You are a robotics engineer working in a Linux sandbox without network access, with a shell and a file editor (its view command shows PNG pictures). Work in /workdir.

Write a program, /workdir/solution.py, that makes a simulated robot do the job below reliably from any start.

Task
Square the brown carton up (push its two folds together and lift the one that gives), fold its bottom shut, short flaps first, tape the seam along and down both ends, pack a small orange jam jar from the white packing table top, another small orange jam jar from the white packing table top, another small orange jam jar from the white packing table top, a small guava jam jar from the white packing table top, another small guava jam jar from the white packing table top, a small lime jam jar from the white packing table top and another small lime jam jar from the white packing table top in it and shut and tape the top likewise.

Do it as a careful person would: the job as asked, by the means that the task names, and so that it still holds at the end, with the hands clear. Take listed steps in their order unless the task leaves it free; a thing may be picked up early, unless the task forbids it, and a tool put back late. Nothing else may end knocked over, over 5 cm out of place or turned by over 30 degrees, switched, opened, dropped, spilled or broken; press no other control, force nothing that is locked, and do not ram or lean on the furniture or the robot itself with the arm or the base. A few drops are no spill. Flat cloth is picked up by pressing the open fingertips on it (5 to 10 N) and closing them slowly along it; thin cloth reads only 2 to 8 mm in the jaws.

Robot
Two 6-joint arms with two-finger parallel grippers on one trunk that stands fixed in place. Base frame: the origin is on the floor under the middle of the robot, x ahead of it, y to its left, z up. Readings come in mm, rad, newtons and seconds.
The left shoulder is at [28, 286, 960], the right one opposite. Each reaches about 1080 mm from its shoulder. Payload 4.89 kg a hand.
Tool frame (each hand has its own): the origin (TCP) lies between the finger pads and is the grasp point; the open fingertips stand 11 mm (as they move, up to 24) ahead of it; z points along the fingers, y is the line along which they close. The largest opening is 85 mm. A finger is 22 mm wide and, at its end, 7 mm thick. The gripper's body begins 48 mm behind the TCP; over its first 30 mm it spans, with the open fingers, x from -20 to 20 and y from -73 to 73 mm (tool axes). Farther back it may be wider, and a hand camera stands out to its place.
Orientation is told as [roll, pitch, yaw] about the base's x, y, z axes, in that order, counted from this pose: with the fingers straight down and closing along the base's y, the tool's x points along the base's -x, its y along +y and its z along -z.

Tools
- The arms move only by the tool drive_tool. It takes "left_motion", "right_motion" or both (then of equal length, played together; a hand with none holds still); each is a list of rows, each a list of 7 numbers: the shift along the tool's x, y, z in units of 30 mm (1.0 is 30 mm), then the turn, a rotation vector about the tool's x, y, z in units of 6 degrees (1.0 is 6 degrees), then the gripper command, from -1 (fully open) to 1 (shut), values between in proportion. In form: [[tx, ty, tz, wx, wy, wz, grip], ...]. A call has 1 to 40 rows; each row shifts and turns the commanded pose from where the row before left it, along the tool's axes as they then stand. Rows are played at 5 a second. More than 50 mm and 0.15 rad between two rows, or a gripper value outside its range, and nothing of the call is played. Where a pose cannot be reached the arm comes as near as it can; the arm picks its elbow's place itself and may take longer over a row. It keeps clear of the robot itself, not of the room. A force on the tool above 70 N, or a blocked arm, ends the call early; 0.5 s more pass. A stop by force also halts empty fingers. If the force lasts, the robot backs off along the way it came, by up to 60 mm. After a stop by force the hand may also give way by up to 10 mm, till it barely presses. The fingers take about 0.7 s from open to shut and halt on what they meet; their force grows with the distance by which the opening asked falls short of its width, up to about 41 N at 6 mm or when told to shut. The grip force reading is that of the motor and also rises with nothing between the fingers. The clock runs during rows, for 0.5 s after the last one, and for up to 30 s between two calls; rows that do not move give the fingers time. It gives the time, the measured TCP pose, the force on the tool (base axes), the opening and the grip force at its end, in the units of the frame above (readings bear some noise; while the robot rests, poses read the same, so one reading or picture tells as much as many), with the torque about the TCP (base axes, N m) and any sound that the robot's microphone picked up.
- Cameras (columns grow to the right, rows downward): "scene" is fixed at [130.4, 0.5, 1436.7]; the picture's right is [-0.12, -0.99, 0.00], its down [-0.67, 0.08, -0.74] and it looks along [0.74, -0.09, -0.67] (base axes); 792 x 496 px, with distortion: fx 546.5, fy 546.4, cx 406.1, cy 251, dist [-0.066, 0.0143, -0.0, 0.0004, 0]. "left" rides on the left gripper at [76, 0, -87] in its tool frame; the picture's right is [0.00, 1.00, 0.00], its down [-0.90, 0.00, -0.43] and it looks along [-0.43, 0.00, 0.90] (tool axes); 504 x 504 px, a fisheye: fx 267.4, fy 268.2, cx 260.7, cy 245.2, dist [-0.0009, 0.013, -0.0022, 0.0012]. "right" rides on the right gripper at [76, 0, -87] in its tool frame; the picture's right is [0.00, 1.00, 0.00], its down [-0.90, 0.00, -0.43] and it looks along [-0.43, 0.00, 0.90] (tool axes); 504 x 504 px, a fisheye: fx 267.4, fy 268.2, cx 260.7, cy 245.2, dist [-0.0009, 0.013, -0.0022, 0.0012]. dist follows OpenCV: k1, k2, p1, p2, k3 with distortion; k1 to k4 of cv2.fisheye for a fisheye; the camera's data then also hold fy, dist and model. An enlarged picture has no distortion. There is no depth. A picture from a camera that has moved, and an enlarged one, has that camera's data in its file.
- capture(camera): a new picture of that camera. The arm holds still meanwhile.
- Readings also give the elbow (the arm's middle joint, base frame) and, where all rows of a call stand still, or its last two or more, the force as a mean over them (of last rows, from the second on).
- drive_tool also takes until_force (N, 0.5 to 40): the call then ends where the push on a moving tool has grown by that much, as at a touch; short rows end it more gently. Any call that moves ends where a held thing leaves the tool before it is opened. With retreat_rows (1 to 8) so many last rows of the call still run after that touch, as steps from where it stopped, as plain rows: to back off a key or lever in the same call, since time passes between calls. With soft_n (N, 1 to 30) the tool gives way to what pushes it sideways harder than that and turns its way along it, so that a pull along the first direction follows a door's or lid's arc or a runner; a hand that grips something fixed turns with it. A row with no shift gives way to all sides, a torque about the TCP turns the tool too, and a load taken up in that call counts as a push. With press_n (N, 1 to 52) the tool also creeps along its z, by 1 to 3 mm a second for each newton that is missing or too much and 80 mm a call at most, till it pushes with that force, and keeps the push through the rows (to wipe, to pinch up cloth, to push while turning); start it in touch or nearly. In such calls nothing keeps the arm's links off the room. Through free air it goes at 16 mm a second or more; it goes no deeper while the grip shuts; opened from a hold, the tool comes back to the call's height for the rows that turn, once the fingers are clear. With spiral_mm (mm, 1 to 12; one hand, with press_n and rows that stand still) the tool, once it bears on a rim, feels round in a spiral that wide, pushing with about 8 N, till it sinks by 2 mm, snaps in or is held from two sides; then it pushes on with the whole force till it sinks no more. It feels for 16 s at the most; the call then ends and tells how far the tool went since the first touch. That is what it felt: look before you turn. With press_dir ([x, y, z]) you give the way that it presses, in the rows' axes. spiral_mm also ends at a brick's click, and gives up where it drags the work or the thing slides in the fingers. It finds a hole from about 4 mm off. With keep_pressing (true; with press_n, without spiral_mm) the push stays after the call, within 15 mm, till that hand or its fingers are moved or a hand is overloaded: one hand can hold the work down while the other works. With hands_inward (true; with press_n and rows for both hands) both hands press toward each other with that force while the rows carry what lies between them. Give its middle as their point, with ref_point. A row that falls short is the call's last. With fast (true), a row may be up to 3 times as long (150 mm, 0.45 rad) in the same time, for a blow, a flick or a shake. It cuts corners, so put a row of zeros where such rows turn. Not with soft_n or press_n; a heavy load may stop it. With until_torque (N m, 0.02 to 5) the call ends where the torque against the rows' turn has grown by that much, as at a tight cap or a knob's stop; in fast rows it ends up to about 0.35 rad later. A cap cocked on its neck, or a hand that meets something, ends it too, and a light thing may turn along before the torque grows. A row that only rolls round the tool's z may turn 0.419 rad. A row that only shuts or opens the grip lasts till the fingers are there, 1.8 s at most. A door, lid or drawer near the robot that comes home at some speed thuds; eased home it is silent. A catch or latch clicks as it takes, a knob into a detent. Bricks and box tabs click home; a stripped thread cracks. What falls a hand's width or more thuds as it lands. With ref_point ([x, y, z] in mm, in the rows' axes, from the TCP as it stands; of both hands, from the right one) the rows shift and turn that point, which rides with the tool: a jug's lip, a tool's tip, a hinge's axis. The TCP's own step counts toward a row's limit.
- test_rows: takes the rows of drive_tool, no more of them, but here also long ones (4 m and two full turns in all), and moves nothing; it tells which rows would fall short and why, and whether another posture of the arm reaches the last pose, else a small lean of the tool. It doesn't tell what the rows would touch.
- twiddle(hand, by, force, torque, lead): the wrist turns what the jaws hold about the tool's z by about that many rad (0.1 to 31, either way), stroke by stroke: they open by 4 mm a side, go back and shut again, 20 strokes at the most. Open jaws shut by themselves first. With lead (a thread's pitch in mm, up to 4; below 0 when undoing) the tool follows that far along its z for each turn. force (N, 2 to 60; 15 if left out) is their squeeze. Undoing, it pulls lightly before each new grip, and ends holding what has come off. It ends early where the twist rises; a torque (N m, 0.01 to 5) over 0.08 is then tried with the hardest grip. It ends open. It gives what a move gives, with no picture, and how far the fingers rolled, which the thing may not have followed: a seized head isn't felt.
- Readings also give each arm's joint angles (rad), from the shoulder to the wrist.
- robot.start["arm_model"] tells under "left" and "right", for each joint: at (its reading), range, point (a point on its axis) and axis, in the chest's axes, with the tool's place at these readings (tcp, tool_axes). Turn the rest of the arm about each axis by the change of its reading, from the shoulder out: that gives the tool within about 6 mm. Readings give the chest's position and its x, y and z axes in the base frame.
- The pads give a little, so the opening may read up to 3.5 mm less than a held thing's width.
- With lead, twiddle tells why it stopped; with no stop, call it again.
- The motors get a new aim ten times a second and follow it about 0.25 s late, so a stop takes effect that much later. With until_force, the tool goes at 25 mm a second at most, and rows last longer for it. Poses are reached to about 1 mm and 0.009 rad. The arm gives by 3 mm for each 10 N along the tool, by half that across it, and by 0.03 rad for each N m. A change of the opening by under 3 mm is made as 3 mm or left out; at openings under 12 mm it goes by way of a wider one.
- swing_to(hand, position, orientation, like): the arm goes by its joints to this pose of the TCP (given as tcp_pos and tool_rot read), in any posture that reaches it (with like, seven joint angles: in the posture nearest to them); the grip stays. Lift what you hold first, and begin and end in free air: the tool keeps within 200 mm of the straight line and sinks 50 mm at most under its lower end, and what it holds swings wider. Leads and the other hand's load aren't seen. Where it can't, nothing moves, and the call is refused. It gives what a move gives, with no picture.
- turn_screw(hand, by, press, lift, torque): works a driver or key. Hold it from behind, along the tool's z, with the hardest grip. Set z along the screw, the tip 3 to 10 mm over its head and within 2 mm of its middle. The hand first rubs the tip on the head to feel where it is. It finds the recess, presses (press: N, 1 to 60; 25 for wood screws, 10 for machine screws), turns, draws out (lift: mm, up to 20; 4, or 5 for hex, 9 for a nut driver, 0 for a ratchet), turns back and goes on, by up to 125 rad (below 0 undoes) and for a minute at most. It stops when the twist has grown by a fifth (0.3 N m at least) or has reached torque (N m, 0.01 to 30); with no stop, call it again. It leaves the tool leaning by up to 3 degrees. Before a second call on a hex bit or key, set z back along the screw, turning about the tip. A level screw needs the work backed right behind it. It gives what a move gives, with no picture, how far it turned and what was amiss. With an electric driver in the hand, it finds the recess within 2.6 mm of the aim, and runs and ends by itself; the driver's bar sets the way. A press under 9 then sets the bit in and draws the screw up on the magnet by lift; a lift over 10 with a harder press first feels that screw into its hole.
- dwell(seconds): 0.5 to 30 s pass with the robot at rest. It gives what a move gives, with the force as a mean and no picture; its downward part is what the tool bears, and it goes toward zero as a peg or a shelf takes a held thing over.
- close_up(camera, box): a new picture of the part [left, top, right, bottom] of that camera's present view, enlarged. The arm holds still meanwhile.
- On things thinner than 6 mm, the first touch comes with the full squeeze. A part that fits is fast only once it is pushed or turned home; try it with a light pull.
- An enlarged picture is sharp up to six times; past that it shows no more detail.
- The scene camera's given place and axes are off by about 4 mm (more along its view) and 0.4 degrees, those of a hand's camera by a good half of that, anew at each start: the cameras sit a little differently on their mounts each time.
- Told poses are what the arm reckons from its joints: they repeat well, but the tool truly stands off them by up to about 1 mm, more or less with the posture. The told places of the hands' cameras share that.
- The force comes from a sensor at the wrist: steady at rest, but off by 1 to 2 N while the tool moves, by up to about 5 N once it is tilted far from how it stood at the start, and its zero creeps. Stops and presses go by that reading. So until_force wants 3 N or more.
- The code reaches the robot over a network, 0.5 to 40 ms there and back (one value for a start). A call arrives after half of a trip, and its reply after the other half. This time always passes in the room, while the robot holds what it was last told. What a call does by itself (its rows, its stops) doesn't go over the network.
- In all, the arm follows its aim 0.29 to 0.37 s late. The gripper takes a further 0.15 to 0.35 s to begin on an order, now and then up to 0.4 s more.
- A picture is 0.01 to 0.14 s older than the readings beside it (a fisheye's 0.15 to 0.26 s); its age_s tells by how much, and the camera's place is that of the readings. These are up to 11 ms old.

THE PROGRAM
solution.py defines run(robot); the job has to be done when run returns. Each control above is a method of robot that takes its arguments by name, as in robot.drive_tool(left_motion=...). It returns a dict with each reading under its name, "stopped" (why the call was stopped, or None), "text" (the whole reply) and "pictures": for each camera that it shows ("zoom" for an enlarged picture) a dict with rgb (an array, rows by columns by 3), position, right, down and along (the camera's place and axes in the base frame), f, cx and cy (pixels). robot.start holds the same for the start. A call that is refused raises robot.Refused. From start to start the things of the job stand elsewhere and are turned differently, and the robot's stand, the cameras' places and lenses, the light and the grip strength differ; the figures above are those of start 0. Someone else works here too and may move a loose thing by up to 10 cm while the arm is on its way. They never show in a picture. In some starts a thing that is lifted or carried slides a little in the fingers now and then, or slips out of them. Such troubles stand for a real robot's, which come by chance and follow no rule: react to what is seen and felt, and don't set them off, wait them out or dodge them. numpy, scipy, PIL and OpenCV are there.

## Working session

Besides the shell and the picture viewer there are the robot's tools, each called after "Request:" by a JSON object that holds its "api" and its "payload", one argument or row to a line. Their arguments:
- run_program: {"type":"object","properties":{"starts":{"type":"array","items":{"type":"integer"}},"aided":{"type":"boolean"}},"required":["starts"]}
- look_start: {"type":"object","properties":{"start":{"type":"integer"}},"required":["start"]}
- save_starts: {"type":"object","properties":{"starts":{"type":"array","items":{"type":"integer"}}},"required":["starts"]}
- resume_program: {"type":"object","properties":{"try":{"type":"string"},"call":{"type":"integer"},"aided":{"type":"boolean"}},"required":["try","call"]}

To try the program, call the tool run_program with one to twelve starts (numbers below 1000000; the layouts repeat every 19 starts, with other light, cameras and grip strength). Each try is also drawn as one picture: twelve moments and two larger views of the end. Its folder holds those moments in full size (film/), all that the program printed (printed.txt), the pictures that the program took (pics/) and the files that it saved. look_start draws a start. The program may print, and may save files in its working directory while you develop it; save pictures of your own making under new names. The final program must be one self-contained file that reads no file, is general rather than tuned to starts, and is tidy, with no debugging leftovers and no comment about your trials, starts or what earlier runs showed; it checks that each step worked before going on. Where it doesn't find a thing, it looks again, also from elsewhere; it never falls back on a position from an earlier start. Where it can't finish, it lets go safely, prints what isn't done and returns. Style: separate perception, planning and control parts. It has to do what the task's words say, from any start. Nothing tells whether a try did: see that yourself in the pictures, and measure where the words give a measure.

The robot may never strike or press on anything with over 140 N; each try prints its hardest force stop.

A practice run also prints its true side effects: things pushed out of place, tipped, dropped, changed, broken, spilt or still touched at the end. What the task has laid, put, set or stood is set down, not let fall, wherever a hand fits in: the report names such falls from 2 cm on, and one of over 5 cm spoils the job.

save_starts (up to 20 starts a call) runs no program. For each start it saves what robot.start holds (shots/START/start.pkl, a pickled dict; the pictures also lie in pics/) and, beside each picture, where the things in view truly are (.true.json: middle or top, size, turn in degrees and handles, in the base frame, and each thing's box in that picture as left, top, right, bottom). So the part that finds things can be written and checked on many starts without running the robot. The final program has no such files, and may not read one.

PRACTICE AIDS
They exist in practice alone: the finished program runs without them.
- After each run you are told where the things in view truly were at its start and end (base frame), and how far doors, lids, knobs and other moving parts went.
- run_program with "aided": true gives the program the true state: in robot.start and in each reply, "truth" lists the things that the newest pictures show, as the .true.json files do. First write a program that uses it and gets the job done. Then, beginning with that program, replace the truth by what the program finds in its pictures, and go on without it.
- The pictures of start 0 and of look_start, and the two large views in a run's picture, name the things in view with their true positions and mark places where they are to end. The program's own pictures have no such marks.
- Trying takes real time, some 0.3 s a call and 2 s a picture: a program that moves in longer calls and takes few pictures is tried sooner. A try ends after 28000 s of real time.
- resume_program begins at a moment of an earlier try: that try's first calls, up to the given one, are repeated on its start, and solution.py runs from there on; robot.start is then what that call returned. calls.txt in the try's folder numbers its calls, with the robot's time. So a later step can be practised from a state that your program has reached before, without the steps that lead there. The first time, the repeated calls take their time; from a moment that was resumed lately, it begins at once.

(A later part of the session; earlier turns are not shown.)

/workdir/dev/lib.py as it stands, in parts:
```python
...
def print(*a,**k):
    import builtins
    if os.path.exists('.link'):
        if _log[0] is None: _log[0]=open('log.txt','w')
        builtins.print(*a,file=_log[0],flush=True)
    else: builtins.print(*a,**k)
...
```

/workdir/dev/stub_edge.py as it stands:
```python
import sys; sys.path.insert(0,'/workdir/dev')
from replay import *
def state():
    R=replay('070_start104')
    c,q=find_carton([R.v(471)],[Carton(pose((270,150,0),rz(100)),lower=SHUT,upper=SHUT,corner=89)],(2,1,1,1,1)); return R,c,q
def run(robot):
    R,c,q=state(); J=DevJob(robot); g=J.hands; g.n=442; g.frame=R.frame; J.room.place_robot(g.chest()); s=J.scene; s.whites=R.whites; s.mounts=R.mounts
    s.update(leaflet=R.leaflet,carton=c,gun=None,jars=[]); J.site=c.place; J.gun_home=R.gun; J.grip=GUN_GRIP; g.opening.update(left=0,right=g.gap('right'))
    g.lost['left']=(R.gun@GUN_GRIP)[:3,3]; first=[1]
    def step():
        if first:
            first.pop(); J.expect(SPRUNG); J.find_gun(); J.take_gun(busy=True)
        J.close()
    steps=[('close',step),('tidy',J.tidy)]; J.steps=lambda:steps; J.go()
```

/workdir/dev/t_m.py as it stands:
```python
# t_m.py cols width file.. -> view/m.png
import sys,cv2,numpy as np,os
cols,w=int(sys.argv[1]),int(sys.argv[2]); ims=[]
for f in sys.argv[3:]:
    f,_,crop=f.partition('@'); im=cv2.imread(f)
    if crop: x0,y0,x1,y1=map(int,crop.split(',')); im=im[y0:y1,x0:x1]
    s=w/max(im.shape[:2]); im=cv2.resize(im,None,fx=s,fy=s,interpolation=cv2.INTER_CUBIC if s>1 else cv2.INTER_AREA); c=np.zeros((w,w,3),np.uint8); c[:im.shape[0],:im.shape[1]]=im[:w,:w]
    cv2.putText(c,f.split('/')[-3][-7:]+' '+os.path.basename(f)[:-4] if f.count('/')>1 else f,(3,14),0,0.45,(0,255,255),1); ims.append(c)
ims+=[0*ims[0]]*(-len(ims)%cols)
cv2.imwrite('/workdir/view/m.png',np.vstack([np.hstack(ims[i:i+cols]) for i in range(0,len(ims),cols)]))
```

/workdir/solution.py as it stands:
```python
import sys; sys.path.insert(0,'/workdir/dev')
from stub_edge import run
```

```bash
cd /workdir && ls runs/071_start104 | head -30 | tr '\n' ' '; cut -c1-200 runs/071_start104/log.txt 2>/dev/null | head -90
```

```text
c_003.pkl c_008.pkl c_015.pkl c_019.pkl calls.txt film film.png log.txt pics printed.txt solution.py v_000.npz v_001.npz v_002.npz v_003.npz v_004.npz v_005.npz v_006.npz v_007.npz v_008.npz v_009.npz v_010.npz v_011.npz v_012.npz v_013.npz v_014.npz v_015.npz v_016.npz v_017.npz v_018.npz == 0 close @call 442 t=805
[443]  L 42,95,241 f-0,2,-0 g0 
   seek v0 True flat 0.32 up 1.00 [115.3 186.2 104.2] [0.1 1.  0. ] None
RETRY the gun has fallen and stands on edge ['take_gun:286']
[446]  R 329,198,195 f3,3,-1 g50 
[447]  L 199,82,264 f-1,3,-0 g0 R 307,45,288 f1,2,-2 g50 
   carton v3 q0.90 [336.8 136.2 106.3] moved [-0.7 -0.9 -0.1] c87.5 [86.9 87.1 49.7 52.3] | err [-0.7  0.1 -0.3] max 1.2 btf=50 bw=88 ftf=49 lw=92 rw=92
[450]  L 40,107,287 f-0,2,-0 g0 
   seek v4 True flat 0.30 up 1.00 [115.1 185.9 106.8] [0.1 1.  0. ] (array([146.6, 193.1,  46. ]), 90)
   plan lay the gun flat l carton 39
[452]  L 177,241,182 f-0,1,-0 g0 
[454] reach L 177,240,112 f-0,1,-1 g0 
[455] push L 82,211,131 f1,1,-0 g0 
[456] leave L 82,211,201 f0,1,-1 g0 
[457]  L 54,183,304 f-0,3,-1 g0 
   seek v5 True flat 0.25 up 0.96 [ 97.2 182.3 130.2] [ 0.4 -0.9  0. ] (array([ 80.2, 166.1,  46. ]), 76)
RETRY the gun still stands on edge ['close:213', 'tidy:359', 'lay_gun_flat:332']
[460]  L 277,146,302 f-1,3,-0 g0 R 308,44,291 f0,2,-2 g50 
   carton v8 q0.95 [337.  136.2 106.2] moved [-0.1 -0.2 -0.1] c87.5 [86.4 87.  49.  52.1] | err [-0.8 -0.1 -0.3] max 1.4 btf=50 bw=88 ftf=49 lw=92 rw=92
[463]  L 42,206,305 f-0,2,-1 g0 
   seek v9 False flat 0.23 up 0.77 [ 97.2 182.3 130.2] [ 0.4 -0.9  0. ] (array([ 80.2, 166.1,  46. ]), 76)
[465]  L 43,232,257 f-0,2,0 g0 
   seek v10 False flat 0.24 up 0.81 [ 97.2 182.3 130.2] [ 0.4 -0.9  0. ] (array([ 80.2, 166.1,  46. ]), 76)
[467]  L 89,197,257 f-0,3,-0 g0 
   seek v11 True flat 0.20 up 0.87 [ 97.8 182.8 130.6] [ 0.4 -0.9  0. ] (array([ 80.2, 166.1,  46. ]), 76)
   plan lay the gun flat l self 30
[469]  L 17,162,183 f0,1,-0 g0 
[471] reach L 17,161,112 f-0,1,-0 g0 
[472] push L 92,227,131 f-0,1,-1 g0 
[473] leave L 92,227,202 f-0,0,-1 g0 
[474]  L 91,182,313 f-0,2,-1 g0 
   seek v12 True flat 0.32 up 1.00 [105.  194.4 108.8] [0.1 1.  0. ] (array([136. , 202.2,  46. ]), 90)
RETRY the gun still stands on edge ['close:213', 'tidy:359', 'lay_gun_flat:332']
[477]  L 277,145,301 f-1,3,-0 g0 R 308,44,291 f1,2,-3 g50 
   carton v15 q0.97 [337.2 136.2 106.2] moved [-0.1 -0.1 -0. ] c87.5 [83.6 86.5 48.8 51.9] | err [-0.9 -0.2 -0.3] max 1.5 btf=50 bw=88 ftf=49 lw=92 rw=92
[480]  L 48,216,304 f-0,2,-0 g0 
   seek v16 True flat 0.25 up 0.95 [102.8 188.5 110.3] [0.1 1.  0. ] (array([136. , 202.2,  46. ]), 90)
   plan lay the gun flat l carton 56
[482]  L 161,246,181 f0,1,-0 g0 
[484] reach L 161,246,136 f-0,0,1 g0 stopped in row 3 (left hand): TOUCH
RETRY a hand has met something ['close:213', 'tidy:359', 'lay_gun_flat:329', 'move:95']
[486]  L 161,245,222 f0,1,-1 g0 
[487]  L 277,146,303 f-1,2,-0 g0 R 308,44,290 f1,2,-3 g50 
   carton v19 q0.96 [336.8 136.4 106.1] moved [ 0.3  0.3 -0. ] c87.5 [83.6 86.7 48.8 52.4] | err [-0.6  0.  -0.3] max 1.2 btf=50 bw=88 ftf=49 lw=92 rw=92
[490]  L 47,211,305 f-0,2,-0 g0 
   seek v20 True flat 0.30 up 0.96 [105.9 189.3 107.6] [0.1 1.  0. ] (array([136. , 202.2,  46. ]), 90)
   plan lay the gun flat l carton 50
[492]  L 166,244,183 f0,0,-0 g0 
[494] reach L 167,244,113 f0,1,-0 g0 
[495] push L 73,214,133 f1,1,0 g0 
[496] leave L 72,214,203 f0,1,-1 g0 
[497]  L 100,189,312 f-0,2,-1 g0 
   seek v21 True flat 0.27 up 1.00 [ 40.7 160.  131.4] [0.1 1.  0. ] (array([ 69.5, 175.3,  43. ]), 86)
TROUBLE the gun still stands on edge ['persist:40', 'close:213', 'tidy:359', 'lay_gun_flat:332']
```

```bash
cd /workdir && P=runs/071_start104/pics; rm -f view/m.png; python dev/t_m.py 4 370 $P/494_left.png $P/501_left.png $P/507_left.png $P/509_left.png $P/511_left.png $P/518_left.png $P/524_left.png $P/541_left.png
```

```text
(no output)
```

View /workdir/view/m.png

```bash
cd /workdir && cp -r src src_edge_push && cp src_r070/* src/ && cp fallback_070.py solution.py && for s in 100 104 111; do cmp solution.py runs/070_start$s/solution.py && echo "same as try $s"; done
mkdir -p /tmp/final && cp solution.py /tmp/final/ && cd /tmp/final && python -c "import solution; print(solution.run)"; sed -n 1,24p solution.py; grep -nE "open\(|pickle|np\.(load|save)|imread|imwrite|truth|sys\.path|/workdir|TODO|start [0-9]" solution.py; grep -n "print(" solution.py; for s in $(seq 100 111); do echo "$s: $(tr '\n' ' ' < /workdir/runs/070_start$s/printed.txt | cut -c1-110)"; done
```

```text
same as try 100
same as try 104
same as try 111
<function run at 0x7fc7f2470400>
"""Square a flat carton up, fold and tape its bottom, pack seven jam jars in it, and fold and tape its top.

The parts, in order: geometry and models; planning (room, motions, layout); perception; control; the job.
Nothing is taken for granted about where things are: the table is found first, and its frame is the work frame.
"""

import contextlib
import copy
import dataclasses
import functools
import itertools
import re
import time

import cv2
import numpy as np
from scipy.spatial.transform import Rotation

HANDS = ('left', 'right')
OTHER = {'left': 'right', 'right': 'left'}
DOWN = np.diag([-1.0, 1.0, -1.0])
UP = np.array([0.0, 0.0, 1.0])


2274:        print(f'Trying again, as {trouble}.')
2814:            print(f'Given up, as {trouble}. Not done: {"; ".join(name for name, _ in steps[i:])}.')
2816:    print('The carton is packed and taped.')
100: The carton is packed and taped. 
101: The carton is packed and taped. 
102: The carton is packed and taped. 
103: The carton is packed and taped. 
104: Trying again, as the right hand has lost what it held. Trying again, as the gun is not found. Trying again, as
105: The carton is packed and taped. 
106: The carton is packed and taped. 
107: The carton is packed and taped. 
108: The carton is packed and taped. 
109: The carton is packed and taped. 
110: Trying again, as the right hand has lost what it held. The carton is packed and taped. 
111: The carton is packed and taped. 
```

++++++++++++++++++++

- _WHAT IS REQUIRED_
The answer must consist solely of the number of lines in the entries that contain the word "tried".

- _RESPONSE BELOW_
2